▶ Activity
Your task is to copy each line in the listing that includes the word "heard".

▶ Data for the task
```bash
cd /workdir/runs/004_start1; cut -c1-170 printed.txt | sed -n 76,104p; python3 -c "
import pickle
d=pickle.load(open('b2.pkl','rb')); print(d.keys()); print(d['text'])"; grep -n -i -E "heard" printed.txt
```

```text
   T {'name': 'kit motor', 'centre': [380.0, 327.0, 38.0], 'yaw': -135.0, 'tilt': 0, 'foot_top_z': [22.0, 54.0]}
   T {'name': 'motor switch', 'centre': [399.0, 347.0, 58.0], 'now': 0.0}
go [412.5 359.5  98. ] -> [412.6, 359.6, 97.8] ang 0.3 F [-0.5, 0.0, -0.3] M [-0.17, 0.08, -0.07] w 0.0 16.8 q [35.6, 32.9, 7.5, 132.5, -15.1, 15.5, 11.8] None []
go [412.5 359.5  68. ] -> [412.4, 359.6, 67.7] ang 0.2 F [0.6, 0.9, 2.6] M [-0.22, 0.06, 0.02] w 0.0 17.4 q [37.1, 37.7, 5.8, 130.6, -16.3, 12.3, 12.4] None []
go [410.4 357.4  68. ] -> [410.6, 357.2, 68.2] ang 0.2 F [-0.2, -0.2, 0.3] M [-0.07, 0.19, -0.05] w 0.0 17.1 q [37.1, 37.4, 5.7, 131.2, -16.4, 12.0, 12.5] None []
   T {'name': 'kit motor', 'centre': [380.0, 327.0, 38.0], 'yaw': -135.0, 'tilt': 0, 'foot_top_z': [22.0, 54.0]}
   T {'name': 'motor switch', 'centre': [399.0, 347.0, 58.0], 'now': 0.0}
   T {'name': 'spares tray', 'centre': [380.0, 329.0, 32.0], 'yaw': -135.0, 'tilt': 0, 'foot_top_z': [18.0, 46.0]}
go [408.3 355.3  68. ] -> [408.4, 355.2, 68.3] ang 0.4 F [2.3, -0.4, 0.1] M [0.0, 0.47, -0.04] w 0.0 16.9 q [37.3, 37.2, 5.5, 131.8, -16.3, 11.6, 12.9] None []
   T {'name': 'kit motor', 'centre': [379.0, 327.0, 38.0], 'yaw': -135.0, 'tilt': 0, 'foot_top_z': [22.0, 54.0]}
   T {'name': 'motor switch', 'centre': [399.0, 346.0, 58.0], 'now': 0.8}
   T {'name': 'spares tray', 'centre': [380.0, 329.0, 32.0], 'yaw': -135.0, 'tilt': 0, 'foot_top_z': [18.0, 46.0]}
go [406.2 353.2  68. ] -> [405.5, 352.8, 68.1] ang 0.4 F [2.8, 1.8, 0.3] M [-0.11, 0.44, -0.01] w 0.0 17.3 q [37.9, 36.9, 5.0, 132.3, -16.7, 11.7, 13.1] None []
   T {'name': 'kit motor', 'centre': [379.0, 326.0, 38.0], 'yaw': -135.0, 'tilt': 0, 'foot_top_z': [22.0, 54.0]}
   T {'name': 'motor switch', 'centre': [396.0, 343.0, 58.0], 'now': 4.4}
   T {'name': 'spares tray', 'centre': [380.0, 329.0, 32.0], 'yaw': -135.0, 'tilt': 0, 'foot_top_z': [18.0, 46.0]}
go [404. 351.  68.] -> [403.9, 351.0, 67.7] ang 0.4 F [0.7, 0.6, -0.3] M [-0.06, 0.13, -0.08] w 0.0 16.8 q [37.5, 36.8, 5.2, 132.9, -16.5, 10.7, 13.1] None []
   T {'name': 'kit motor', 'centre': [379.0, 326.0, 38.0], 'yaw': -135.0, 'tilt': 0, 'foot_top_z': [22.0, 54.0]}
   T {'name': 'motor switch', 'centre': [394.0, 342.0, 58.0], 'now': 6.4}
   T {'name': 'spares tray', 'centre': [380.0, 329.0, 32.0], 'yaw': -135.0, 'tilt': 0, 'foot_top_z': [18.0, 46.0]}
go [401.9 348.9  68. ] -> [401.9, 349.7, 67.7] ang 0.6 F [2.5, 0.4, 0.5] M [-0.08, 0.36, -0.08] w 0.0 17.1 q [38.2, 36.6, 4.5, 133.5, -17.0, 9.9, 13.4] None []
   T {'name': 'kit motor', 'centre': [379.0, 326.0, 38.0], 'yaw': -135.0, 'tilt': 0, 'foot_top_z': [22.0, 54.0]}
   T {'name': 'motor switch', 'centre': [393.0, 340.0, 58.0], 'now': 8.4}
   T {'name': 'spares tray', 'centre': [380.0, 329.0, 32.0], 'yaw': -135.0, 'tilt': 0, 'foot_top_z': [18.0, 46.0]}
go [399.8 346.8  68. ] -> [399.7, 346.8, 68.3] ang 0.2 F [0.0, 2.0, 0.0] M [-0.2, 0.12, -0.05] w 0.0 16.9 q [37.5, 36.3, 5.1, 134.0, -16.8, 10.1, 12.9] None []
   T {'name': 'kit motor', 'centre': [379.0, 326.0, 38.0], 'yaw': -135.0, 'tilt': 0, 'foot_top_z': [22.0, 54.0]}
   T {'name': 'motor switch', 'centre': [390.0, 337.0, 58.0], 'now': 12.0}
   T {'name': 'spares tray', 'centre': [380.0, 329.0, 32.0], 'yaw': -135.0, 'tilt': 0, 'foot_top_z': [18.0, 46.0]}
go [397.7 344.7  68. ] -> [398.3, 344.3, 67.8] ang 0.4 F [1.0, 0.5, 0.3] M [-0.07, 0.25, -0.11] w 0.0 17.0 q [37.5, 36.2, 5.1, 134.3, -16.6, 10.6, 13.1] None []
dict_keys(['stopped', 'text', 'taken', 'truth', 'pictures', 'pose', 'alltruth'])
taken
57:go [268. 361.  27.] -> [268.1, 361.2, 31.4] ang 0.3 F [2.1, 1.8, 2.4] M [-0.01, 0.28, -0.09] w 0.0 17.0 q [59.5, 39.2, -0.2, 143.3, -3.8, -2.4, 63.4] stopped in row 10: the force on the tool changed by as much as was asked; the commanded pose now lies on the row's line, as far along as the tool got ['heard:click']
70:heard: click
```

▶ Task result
d=pickle.load(open('b2.pkl','rb')); print(d.keys()); print(d['text'])"; grep -n -i -E "heard" printed.txt
57:go [268. 361.  27.] -> [268.1, 361.2, 31.4] ang 0.3 F [2.1, 1.8, 2.4] M [-0.01, 0.28, -0.09] w 0.0 17.0 q [59.5, 39.2, -0.2, 143.3, -3.8, -2.4, 63.4] stopped in row 10: the force on the tool changed by as much as was asked; the commanded pose now lies on the row's line, as far along as the tool got ['heard:click']
70:heard: click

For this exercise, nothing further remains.